Mutiny at the Margins: New Perspectives on the Indian Uprising of 1857: Volume I: Anticipations and Experiences in the Locality

Front Cover
Crispin Bates
SAGE Publications, Mar 26, 2013 - History - 284 pages
The Mutiny at the Margins series takes a fresh look at the Revolt of 1857 from a variety of original and unusual perspectives, focusing in particular on neglected socially marginal groups and geographic areas which have hitherto tended to be unrepresented in studies of this cataclysmic event in British imperial and Indian historiography.
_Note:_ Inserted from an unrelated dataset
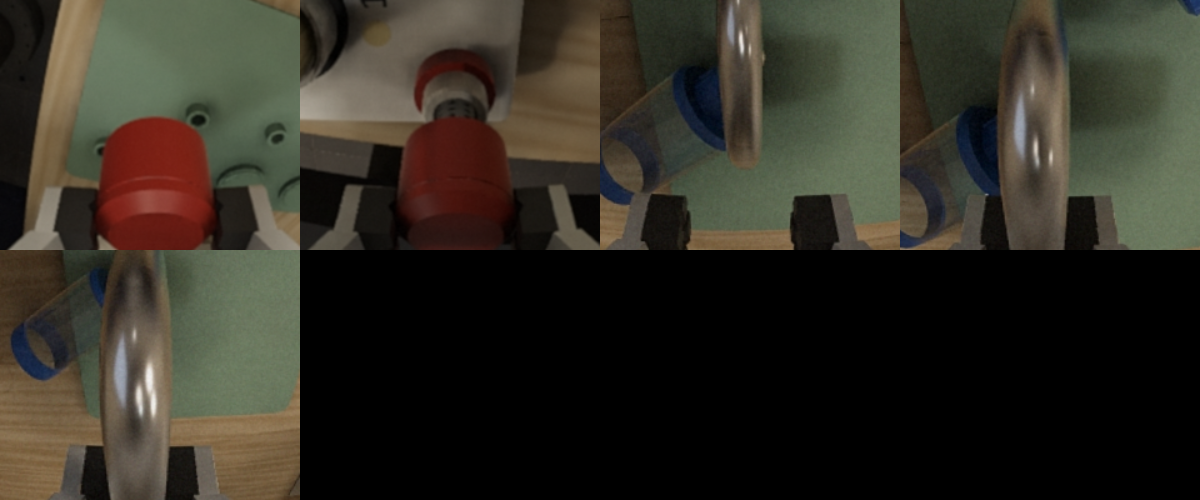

Anticipations and Experiences in the Locality (Volume 1) centres on unrest and disorder in the long history of resistance to colonial rule (the belli Britannica) prior to 1857, and the impact of the revolt itself in diverse localities within India.

About the author (2013)

Crispin Bates is Professor of Modern and Contemporary South Asian History in the School of History, Classics and Archaeology, University of Edinburgh and ‘former director’ of the University’s Centre for South Asian Studies. He has published extensively on tribal, peasant and labour history in India and the history of Indian overseas migration. His publications include Subalterns and Raj: South Asia since 1600 (2007); (with Subho Basu) Rethinking Indian Political Institutions (2005), Beyond Representation: Constructions of Identity in Colonial and Postcolonial India (2005), and (with Alpa Shah) Savage Attack: Tribal Insurgency in India (2014). Between 2006 and 2008, he was the Principal Investigator in a major Arts and Humanities Research Council (AHRC)-funded research project concerning the Indian Uprising, based at the University of Edinburgh.